We acknowledge that we live and work on unceded Indigenous territories and we thank the Musqueam, Squamish and Tsleil-Waututh Nations for their hospitality.

Review

Frontier Cultural Complex

Bloody Practice: Doctoring in the Cariboo and around the World

By Sterling Haynes

Wilderness Dreams

By Jack Boudreau

Review By Lorna Townsend

November 4, 2013

BC Studies no. 144 Winter 2004-2005  | p. 146-8

IN HER RECENTLY published ethnographic case study of the Cariboo-Chilcotin area, anthropologist Elizabeth Furniss describes what she calls the “frontier cultural complex” or the Canadian version of Frederick Turner Jackson’s American “frontier thesis.”1 The ideology behind the terms centres on the notion that non-Natives who settled on the periphery of mainstream societies have constructed their regional identities based on the premise that the wilderness and all of its natural resources were un-owned and therefore “free for the taking.”2 Furniss further explains how Euro-Canadians’ belief in their own “superior cultural knowledge, material privileges, and political authority” has placed them into categorical positions with Natives that are “mutually exclusive and oppositional.”3 Her study, which focuses on contemporary Native/non-Native relations, also demonstrates how this “frontier cultural complex” continues to be perpetuated in a public context through local museum displays and popular histories.

Drawing on Richard Slotkin’s study of the American “frontier myth” and a substantial collection of local monographs, Furniss illustrates how popular histories from the interior of British Columbia tend to follow a similar thematic template that begins with the white man’s journey into the wilderness and his “regression to the more ‘primitive’ conditions encountered there.”4 These frontier male-centred narratives then progress to their central purpose, which is to detail the “epitomizing events” that exhibit the daring, heroic actions of white men as they struggle valiantly to conquer and tame the harsh wilderness environment and all of its natural beasts (including “potentially hostile Indians”).5 The symbolism and metaphors that characterize these romantic frontier narratives include a litany of “firsts,” the element of “discovery” or “empty” wilderness, the heroic policeman or doctor, and many other stereotypical assumptions that tend to neglect or place First Nations peoples on the periphery of the narrative. 

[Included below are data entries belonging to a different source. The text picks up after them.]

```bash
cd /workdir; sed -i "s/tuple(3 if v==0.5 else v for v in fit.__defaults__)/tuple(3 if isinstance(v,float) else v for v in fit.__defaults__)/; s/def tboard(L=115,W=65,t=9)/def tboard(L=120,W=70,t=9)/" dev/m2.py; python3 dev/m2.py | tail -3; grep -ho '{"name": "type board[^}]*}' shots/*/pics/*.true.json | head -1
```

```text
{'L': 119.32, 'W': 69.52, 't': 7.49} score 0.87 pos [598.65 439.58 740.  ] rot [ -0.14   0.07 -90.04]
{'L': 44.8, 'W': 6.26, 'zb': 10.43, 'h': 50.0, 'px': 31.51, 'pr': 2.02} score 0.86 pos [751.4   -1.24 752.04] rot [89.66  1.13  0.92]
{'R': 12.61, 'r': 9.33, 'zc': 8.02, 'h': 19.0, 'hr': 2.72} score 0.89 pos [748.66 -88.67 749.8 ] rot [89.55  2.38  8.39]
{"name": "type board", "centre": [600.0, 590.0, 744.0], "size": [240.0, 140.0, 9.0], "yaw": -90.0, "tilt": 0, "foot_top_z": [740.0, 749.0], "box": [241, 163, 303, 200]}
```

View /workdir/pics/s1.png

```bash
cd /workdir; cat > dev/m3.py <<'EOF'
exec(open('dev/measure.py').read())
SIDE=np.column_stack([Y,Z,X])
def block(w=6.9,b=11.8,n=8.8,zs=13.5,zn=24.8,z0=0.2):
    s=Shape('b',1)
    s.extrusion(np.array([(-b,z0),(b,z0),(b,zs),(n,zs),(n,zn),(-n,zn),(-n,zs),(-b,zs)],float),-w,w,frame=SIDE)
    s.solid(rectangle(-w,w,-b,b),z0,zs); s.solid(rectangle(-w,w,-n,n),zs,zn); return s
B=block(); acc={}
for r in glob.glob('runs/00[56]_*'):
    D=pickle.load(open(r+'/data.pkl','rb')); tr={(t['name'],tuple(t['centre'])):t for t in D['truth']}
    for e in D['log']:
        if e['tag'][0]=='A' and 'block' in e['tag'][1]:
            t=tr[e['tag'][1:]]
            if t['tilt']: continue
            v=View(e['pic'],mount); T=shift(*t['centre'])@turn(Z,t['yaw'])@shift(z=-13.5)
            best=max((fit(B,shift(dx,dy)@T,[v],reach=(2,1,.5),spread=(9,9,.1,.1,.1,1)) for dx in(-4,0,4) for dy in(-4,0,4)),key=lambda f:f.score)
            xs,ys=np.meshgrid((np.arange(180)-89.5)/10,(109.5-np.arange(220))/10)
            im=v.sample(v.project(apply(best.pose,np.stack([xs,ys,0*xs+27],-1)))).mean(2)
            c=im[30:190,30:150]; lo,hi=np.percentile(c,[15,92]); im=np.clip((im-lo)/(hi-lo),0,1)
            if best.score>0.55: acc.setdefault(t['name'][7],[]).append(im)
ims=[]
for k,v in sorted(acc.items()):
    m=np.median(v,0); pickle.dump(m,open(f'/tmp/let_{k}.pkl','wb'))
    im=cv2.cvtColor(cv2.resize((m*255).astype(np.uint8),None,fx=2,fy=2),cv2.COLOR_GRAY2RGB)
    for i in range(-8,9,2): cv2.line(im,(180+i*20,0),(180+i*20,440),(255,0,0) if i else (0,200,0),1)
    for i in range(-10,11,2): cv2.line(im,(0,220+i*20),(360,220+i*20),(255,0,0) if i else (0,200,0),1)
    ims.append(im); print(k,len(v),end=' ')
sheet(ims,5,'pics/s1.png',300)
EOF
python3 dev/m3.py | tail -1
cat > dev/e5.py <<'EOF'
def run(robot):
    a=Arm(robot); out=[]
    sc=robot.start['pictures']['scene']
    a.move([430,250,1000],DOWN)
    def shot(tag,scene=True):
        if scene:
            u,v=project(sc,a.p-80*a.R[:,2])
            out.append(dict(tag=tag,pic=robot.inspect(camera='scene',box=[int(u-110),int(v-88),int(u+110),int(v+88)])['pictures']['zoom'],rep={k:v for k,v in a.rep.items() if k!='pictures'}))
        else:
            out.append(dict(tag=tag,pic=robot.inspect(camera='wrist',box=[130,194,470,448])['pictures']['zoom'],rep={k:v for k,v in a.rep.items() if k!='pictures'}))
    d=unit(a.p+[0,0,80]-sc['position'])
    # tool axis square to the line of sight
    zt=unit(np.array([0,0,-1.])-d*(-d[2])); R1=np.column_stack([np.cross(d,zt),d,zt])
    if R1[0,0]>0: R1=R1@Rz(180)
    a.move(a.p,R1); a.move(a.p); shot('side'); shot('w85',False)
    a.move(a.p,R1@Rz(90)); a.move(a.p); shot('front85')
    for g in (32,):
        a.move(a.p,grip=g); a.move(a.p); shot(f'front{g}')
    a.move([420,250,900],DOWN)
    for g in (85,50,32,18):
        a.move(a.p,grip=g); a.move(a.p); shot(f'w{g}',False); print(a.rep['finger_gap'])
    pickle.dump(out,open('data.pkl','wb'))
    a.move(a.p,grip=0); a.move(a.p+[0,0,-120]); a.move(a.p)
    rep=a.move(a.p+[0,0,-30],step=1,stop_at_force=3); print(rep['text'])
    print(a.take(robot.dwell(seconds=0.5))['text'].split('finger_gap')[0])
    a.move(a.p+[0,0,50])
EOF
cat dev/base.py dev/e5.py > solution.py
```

While many scholars argue that such romantic and subjective renditions of the past contribute to the notion of regional imperialism, the proliferation of popular histories in recent years clearly indicates that the province’s non-academic, mainstream literary audience appreciates reading about the adventurous tales and experiences of early settlers and regional pioneer families. Prince George author Jack Boudreau has written four popular history bestsellers in recent years, including his two latest: Mountains, Campfires and Memories and Wilderness Dreams. Although the title of the former suggests that this book offers a nostalgic glimpse of the past, Mountains, Campfires and Memories could have been more appropriately named Survival and Death at the Hands of Nature, Beast, and Humans in the Wilds of British Columbia. Boudreau draws on a lifetime’s worth of personal experiences and brutal wilderness stories told to him by guides, trappers, game wardens, settlers, and prospectors in this collection of spectacular tales about murder, suicide, hunting deaths, and river and airplane accidents, all of which occurred in the rugged mountainous areas of northern British Columbia during the past century. The book is loosely organized into thematic chapters, which include dangerous water mishaps, bush-crazed trappers and heroic game wardens, hunting tales, manhunts, and grizzly encounters. It follows no apparent chronological order and has a rambling and often humorous conversational tone that allows the author to frequently digress from one topic to another. 

Boudreau’s latest book, Wilderness Dreams, is a departure from his previous works as it represents his first attempt at biography. The genre appears to work well for him as it supports a more focused and linear narrative yet still permits him to share with the reader his own love of the outdoors and pioneer life. The book details the life experiences of Clara and Ted “Hap” Bowden, an American couple who came north looking for “gold” and adventure more than fifty years ago and decided to settle permanently on the edge of civilization, twenty-five miles southeast ofQuesnel. The economic adventures of this strong, independent-minded couple truly epitomize the notion of “living off the land” for they have successfully raised their family and survived in the bush for over fifty years by ranching, hunting, trapping, logging, mining, and, more recently, deep-sea fishing. 

Although Sterling Haynes’s collection of short stories, entitled Bloody Practice: Doctoring in the Cariboo and around the World, does not fit into the category of an “early settler” narrative, it does include many of the stereotypical elements portrayed in Furniss’s “frontier cultural complex.” With a great deal of humour and creative skill, Haynes provides highlights of his forty-year career as a rural and urban general practitioner, which began in Williams Lake in 1960 and eventually took him to Alabama, Nigeria, and South America. The author’s portrayal of Williams Lake as “the last frontier” and his medical tales paint a picture of a “Wild West” community best remembered for murder, “wild” Indians, drunken brawls, and benevolent medical heroes. The second half of the book, on the other hand, is a series of unrelated anecdotal vignettes that include childhood reminiscences, medical details of George Washington’s death, the introduction of patent medicines in the United States, Vietnam veterans, civil rights heroes, and the medicinal attributes of indigenous plants. 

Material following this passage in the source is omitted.